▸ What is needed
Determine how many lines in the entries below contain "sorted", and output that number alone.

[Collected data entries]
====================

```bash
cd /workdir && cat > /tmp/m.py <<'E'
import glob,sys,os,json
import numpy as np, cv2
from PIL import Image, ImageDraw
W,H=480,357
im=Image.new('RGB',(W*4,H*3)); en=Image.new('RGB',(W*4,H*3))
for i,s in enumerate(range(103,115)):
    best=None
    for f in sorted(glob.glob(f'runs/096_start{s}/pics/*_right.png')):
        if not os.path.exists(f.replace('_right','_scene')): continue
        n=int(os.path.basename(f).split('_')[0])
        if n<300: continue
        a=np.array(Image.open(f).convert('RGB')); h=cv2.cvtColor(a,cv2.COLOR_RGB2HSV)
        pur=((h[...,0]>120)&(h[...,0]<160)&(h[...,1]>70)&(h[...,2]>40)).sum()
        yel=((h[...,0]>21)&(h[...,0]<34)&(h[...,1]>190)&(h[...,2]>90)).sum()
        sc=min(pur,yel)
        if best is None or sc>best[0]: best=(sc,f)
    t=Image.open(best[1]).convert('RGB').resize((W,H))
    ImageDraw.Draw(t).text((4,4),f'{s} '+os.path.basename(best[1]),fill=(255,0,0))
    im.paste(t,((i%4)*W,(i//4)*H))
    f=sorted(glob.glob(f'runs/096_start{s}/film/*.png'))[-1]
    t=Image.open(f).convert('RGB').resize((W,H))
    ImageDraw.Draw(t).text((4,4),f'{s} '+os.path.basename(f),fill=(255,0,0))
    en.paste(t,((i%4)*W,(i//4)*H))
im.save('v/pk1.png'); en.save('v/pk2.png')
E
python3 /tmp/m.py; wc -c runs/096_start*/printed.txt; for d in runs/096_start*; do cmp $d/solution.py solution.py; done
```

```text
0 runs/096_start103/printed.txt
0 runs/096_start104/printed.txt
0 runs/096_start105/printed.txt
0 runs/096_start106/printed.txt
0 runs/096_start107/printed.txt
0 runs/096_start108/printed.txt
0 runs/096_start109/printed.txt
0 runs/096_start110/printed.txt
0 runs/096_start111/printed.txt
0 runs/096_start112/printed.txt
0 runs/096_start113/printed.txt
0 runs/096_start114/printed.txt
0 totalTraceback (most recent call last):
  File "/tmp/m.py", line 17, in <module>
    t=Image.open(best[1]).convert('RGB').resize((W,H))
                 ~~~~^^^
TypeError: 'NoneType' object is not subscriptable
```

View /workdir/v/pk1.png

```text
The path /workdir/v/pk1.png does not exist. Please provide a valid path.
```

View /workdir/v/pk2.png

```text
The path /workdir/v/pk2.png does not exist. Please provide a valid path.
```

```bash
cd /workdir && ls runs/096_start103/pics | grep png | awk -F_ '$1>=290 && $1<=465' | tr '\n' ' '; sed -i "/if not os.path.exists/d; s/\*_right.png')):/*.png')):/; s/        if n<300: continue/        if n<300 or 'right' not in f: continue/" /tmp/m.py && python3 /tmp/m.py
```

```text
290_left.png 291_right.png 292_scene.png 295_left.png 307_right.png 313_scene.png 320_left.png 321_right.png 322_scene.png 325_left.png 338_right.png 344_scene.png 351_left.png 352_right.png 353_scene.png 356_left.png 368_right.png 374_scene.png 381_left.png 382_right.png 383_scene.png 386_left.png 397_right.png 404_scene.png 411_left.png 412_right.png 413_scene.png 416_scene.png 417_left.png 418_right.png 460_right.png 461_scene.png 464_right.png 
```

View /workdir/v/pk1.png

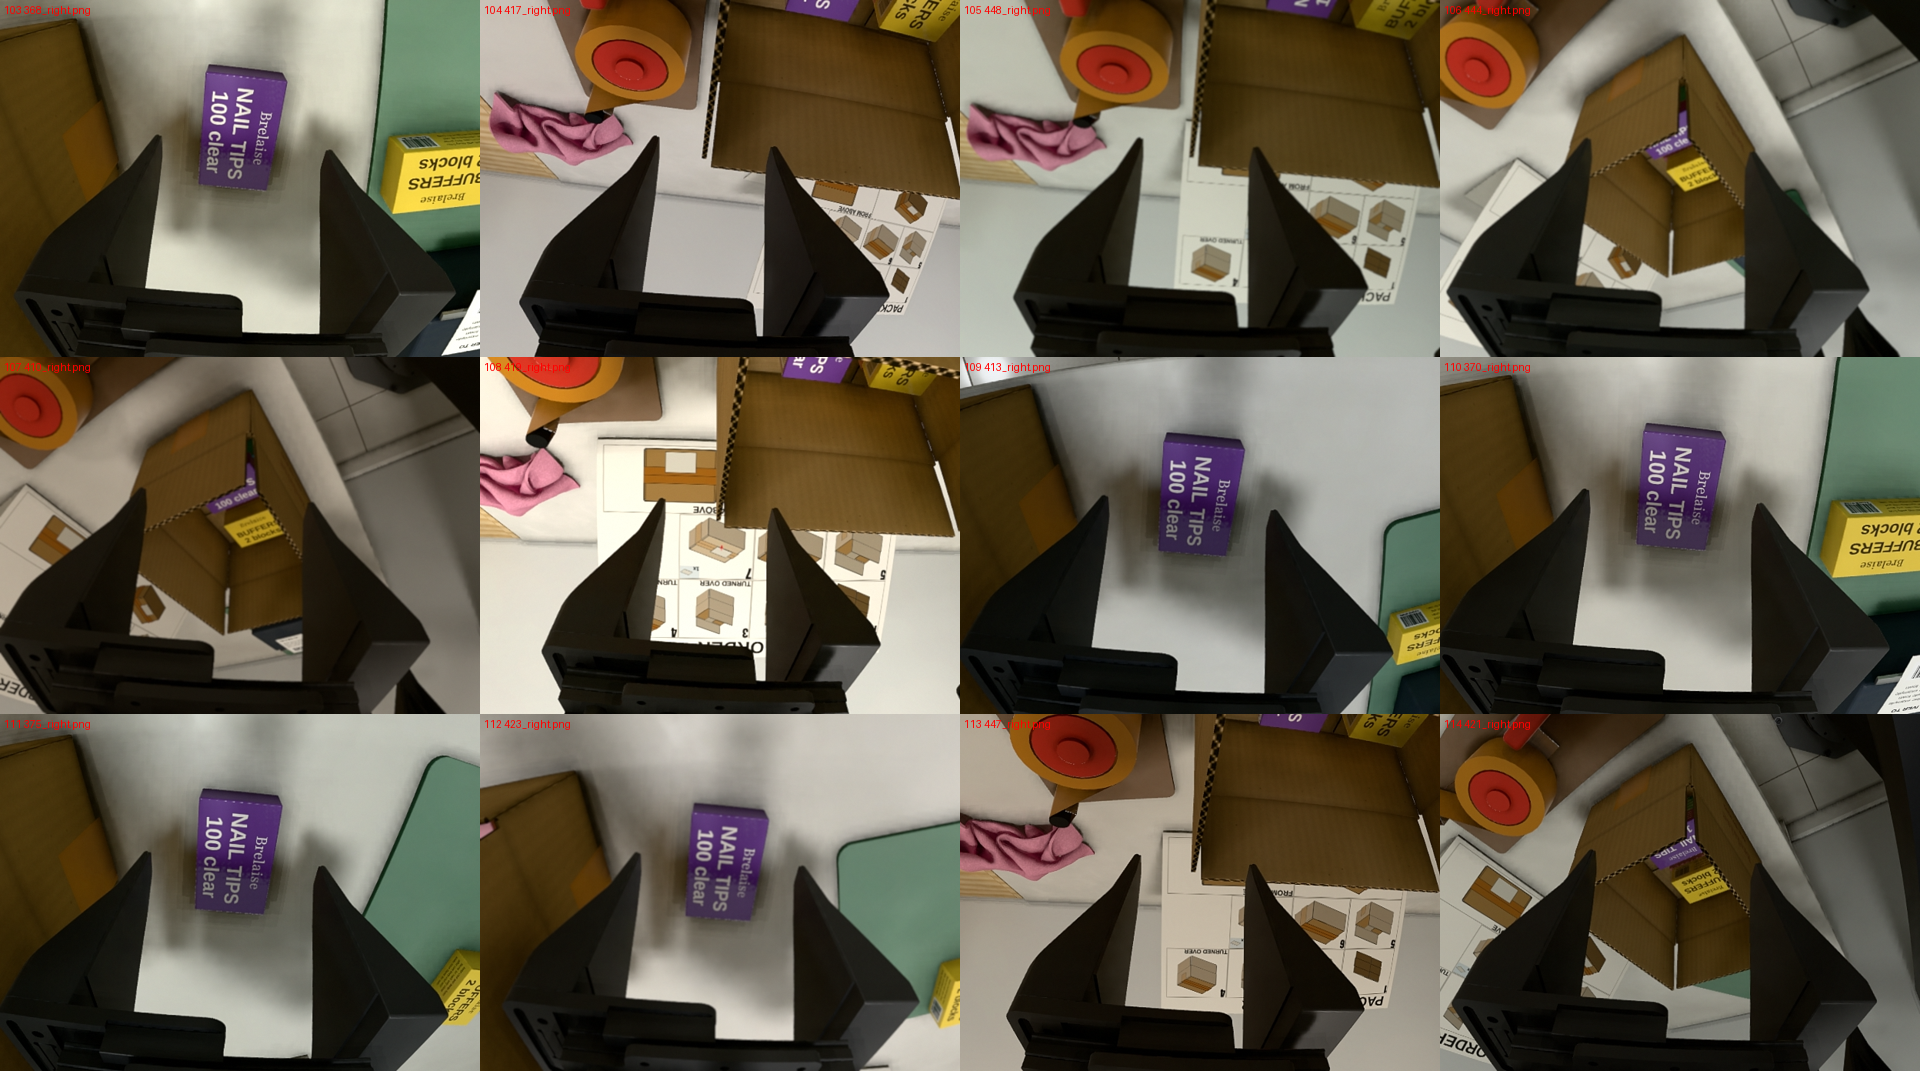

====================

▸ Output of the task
2